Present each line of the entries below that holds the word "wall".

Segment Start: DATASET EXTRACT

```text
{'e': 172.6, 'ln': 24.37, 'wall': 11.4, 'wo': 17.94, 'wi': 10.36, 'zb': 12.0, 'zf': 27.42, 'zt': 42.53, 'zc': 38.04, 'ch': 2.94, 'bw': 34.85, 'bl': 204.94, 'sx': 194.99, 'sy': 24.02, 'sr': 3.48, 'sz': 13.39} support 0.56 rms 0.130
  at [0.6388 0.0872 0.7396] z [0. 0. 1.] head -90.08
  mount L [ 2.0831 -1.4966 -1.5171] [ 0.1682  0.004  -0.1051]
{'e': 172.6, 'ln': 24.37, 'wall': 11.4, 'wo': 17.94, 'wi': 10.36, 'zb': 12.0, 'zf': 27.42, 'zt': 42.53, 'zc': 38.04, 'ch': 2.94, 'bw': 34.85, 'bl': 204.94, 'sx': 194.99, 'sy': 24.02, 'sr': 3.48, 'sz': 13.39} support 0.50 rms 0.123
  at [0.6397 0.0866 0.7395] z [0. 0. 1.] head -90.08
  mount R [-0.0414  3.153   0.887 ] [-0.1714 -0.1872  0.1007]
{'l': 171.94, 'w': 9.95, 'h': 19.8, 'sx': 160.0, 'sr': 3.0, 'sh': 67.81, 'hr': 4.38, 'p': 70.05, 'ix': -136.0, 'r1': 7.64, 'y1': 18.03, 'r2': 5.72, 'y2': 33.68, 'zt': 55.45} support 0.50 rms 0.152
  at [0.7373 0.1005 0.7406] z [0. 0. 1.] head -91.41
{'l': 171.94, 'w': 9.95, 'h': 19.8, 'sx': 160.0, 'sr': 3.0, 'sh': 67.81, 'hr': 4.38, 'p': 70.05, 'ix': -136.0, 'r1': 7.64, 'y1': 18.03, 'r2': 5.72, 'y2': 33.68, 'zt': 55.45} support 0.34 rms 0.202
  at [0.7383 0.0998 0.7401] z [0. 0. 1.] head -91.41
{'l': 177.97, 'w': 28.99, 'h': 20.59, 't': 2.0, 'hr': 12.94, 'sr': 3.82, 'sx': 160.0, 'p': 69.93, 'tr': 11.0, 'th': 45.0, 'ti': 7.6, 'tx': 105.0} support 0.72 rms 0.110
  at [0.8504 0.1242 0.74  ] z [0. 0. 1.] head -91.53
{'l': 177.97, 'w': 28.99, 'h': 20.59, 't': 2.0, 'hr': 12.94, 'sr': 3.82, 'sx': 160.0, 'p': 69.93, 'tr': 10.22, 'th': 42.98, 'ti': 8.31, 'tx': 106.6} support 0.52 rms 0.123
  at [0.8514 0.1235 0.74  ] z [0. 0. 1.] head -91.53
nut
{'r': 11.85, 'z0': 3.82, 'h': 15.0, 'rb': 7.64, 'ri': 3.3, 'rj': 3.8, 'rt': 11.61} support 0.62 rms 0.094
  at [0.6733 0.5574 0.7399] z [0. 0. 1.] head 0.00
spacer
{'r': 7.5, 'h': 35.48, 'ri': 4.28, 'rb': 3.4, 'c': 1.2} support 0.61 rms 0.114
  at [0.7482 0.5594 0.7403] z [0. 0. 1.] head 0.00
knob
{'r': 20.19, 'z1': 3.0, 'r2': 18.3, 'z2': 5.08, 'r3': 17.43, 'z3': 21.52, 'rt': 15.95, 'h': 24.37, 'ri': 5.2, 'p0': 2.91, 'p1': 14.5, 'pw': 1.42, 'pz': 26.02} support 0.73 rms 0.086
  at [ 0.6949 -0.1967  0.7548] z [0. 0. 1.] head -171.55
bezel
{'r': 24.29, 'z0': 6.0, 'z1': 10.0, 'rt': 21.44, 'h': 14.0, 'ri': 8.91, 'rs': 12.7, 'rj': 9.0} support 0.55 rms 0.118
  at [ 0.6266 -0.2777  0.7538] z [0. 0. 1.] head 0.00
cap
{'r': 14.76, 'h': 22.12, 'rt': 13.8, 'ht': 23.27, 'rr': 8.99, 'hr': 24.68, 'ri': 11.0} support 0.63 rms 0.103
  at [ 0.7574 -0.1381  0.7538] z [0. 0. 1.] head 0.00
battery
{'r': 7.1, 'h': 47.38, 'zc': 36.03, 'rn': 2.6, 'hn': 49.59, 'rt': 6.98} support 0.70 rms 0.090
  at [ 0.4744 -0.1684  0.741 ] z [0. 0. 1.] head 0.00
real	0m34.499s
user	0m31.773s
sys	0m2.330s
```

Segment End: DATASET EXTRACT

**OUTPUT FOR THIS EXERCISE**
{'e': 172.6, 'ln': 24.37, 'wall': 11.4, 'wo': 17.94, 'wi': 10.36, 'zb': 12.0, 'zf': 27.42, 'zt': 42.53, 'zc': 38.04, 'ch': 2.94, 'bw': 34.85, 'bl': 204.94, 'sx': 194.99, 'sy': 24.02, 'sr': 3.48, 'sz': 13.39} support 0.56 rms 0.130
{'e': 172.6, 'ln': 24.37, 'wall': 11.4, 'wo': 17.94, 'wi': 10.36, 'zb': 12.0, 'zf': 27.42, 'zt': 42.53, 'zc': 38.04, 'ch': 2.94, 'bw': 34.85, 'bl': 204.94, 'sx': 194.99, 'sy': 24.02, 'sr': 3.48, 'sz': 13.39} support 0.50 rms 0.123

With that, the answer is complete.